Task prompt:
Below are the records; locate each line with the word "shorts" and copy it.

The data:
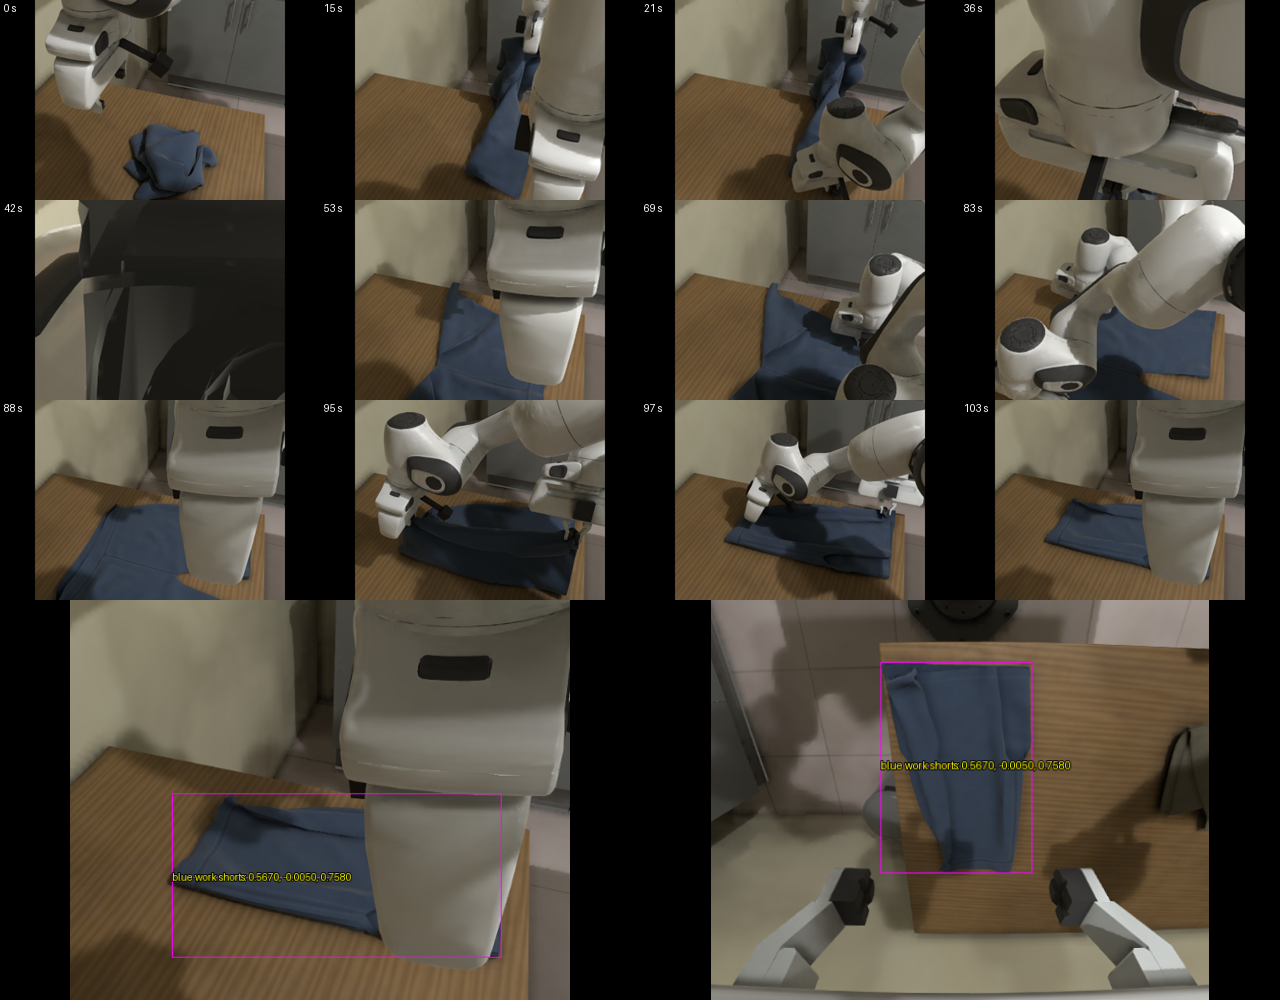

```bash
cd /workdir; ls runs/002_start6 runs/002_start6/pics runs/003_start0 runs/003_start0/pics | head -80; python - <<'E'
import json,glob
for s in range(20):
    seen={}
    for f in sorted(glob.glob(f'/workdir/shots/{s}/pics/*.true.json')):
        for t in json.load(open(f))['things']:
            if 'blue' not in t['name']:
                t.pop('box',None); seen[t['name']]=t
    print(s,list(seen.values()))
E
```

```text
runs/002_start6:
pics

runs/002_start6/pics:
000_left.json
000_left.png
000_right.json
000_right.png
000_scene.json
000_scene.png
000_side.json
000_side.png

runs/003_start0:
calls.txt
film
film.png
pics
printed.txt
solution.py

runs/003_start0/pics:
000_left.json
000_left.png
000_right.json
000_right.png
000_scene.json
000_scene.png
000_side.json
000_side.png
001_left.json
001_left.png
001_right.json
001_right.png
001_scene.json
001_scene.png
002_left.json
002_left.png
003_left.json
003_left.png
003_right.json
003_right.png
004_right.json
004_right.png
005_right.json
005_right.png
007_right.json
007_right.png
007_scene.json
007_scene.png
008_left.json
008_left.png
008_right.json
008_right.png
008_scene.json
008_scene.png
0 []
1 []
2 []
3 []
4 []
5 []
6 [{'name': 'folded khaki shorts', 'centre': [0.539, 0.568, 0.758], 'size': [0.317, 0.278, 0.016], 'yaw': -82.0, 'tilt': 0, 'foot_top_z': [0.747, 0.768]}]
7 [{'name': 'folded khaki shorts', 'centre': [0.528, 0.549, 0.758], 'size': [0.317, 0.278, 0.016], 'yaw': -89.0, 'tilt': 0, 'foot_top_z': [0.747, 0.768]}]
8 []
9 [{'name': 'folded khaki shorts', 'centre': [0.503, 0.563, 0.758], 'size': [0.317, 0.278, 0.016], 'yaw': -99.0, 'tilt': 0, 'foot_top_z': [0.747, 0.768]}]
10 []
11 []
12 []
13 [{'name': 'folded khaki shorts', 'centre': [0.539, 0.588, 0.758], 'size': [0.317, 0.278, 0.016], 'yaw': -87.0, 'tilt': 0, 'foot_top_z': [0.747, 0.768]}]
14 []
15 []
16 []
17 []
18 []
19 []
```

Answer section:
6 [{'name': 'folded khaki shorts', 'centre': [0.539, 0.568, 0.758], 'size': [0.317, 0.278, 0.016], 'yaw': -82.0, 'tilt': 0, 'foot_top_z': [0.747, 0.768]}]
7 [{'name': 'folded khaki shorts', 'centre': [0.528, 0.549, 0.758], 'size': [0.317, 0.278, 0.016], 'yaw': -89.0, 'tilt': 0, 'foot_top_z': [0.747, 0.768]}]
9 [{'name': 'folded khaki shorts', 'centre': [0.503, 0.563, 0.758], 'size': [0.317, 0.278, 0.016], 'yaw': -99.0, 'tilt': 0, 'foot_top_z': [0.747, 0.768]}]
13 [{'name': 'folded khaki shorts', 'centre': [0.539, 0.588, 0.758], 'size': [0.317, 0.278, 0.016], 'yaw': -87.0, 'tilt': 0, 'foot_top_z': [0.747, 0.768]}]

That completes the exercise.